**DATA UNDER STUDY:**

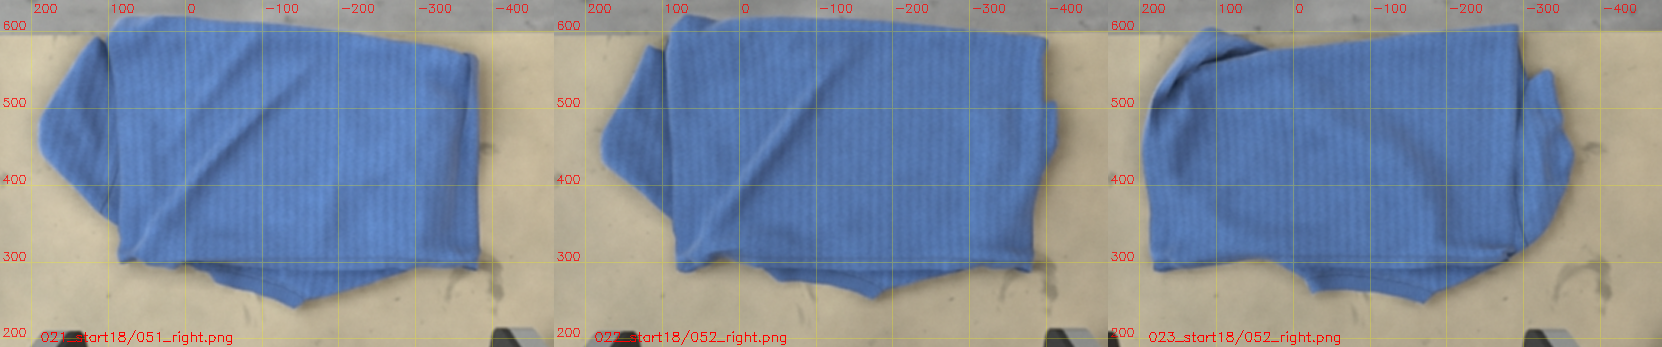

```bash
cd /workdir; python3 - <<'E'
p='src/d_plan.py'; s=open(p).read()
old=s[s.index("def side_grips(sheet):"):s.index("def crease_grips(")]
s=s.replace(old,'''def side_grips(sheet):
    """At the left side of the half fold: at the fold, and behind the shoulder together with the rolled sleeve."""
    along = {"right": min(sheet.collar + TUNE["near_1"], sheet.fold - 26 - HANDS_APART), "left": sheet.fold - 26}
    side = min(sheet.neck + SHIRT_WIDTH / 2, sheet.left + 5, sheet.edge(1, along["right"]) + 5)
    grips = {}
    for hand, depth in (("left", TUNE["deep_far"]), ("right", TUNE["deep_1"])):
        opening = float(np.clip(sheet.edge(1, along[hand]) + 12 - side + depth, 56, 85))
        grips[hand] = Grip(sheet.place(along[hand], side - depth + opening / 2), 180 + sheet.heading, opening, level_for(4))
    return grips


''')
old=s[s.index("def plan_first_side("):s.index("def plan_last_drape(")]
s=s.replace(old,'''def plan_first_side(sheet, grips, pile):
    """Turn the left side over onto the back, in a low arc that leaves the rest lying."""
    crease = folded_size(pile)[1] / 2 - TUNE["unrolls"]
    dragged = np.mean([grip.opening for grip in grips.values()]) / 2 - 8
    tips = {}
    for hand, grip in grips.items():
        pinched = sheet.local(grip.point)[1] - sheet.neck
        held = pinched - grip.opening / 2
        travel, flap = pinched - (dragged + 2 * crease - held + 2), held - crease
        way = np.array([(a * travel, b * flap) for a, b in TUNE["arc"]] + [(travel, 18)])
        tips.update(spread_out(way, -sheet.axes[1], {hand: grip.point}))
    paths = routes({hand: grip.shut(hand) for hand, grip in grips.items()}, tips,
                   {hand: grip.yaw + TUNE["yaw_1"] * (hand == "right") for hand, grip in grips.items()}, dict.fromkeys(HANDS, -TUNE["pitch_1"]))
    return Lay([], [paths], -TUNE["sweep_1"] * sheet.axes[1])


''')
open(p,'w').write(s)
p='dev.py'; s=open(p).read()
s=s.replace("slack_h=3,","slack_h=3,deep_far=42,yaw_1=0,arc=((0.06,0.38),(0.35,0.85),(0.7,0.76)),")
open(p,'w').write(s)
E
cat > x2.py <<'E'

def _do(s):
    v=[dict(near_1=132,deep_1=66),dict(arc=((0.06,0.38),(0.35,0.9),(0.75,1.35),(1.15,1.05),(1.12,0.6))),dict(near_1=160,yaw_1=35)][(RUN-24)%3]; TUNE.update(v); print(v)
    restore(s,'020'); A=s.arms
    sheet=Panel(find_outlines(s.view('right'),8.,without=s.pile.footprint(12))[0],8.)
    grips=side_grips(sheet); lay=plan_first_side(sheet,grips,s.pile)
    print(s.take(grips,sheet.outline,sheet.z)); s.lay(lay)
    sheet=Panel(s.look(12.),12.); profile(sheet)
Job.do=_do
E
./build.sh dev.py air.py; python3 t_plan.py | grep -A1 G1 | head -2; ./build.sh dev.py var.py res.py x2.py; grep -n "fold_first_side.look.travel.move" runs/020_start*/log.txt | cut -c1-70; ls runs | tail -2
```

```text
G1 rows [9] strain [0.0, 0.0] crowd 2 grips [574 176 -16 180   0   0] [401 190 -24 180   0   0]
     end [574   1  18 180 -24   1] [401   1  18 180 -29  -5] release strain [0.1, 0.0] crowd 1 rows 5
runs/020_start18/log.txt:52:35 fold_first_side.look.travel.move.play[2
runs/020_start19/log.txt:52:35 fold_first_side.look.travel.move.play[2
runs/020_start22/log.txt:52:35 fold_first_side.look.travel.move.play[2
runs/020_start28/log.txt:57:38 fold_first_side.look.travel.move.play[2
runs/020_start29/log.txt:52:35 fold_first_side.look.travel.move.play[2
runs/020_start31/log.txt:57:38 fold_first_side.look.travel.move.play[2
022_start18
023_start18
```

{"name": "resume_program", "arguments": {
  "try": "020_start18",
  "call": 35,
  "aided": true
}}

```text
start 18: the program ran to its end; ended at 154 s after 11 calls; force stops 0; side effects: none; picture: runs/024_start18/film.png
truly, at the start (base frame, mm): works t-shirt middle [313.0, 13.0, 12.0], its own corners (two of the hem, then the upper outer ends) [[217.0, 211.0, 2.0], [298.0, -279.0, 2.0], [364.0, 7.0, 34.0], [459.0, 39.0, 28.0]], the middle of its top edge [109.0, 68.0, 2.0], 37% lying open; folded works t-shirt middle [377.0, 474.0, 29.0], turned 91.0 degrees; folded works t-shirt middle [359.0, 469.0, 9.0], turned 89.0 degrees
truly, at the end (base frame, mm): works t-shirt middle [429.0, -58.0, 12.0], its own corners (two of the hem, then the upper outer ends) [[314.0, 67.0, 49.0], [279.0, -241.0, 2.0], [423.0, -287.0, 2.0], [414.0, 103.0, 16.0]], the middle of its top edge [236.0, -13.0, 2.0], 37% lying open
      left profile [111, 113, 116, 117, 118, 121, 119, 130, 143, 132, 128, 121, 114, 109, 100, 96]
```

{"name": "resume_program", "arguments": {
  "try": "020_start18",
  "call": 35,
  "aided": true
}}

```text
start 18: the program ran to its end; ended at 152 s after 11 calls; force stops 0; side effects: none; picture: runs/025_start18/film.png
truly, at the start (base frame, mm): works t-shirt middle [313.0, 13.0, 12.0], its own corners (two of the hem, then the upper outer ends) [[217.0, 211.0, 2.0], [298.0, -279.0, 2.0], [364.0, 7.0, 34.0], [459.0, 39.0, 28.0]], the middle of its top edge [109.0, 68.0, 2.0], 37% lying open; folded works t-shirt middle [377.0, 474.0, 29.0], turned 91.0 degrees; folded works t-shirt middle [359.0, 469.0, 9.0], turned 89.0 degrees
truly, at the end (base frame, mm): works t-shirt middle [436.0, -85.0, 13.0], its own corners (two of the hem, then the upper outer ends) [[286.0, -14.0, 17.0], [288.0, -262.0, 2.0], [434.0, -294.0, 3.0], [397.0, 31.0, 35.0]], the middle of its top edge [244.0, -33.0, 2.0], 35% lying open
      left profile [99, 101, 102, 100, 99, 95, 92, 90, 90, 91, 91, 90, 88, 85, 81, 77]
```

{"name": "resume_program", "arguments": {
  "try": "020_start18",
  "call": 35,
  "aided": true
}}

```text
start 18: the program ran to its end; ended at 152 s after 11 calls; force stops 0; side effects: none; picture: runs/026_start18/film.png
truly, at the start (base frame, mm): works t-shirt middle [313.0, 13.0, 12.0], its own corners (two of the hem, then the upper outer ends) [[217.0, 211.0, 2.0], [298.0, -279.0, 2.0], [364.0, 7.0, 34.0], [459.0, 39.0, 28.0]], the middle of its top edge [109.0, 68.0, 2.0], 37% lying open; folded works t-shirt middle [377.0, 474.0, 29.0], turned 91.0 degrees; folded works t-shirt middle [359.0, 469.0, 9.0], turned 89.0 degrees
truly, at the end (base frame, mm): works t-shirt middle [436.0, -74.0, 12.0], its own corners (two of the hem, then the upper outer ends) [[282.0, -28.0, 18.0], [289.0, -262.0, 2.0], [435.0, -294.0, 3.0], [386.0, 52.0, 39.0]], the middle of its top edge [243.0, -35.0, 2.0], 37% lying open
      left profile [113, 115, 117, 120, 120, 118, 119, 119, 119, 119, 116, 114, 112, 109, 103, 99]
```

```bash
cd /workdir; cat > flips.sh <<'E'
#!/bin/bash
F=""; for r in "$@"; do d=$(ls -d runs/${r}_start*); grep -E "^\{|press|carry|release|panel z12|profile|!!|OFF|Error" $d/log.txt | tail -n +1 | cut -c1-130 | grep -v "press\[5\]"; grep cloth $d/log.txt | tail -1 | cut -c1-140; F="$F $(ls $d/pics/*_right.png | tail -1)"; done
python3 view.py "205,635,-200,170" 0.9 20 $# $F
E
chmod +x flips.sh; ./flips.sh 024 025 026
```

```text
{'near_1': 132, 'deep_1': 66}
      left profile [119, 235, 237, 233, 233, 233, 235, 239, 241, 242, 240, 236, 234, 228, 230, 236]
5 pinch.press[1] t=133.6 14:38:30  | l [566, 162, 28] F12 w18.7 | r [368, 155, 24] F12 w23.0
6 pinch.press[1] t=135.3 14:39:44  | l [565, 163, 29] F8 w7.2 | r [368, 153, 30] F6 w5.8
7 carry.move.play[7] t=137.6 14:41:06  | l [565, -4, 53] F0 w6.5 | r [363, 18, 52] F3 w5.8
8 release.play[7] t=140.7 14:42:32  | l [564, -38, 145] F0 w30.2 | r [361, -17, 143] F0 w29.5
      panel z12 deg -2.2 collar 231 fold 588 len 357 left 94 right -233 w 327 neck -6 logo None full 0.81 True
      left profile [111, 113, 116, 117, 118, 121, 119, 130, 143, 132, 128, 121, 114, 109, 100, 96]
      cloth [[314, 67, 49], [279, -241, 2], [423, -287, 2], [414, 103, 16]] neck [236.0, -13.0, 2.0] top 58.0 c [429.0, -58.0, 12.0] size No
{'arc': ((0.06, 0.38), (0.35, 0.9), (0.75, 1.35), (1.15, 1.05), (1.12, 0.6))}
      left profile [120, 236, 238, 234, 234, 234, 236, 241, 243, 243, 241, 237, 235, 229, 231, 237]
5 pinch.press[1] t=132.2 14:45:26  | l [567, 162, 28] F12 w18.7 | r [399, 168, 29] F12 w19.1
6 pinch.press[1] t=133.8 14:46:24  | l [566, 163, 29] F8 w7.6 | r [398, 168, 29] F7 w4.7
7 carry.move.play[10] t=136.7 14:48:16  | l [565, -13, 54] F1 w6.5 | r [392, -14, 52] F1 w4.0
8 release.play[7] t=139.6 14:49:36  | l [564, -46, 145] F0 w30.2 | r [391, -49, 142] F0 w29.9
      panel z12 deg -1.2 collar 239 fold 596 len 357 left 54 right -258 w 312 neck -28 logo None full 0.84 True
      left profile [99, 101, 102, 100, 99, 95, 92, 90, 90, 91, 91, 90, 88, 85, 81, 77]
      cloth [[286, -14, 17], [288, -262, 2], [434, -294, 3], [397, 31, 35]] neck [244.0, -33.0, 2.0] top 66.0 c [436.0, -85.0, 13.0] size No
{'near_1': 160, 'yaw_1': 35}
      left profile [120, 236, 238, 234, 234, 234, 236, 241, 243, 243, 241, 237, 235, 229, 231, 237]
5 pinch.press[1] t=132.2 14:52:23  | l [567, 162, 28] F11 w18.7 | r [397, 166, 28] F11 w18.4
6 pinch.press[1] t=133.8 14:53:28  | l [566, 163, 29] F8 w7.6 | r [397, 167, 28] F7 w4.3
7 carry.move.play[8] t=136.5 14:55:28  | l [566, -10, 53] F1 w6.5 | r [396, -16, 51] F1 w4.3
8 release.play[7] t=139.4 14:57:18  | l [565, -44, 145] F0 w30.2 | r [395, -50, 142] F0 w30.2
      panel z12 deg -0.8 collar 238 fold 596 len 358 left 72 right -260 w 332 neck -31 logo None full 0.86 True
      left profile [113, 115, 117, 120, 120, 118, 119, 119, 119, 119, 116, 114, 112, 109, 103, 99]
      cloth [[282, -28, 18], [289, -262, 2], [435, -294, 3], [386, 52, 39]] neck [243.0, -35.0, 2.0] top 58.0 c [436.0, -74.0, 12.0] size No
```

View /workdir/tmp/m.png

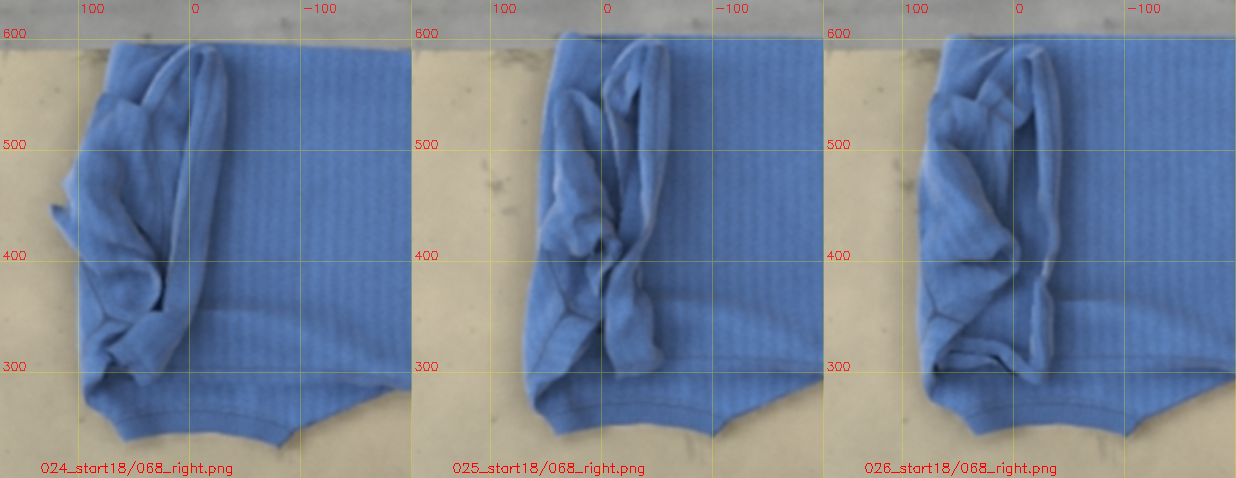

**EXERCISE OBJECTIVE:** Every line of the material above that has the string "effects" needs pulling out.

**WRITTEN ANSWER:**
start 18: the program ran to its end; ended at 154 s after 11 calls; force stops 0; side effects: none; picture: runs/024_start18/film.png
start 18: the program ran to its end; ended at 152 s after 11 calls; force stops 0; side effects: none; picture: runs/025_start18/film.png
start 18: the program ran to its end; ended at 152 s after 11 calls; force stops 0; side effects: none; picture: runs/026_start18/film.png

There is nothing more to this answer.